Daily Kickoff
MUST READ — “What the Media Gets Wrong About Israel” by Matti Friedman in The Atlantic: “When Hamas’s leaders surveyed their assets before this summer’s round of fighting, they knew that among those assets was the international press. The AP staff in Gaza City would witness a rocket launch right beside their office, endangering reporters and other civilians nearby—and the AP wouldn’t report it, not even in AP articles about Israeli claims that Hamas was launching rockets from residential areas. (This happened.) Hamas fighters would burst into the AP’s Gaza bureau and threaten the staff—and the AP wouldn’t report it. (This also happened.) Cameramen waiting outside Shifa Hospital in Gaza City would film the arrival of civilian casualties and then, at a signal from an official, turn off their cameras when wounded and dead fighters came in, helping Hamas maintain the illusion that only civilians were dying. (This too happened; the information comes from multiple sources with firsthand knowledge of these incidents.)”
“In Gaza, this goes from being a curious detail of press psychology to a major deficiency. Hamas’s strategy is to provoke a response from Israel by attacking from behind the cover of Palestinian civilians, thus drawing Israeli strikes that kill those civilians, and then to have the casualties filmed by one of the world’s largest press contingents, with the understanding that the resulting outrage abroad will blunt Israel’s response. This is a ruthless strategy, and an effective one. It is predicated on the cooperation of journalists. One of the reasons it works is because of the reflex I mentioned. If you report that Hamas has a strategy based on co-opting the media, this raises several difficult questions, like, What exactly is the relationship between the media and Hamas? And has this relationship corrupted the media? It is easier just to leave the other photographers out of the frame and let the picture tell the story: Here are dead people, and Israel killed them.” [TheAtlantic]
ISRAELI ELECTION WATCH: Early elections seem very likely, and most polls predict Netanyahu’s current favorability rating, although down significantly from this summer, means he’s slated for a fourth term. However, Netanyahu’s coalition seems to be crumbling, and Yair Lapid said this weekend that he and the Prime Minister “Haven’t spoken in months.” Israel’s media is almost unanimously predicting a government collapse with elections in a few months…The current government has come to its end.
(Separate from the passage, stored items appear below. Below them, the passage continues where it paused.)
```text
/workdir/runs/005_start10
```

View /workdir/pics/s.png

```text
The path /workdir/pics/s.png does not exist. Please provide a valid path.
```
It’s only a matter of time,” wrote Shimon Schiffer, a senior political commentator at Yediot Ahronot.” The key takeaway? “Netanyahu is unliked by most Israeli voters,” he added. “But there isn’t anyone else to challenge him.” [AP]
“’An Israeli government official said Mr. Netanyahu would prefer that the current coalition continue, explaining the prime minister’s position. “But there is important work to be done,” the official said, speaking on the condition of anonymity because he was not authorized to discuss the issue publicly. “If the government cannot function, he will move to new elections.”…“At no point in time was this government closer to falling than now,” said Abraham Diskin, an emeritus professor of political science at the Hebrew University of Jerusalem. Even if some of the politicians stand to gain little or even to lose from new elections, he said, “too many people have climbed up high trees that are hard to climb down.” [NYTimes]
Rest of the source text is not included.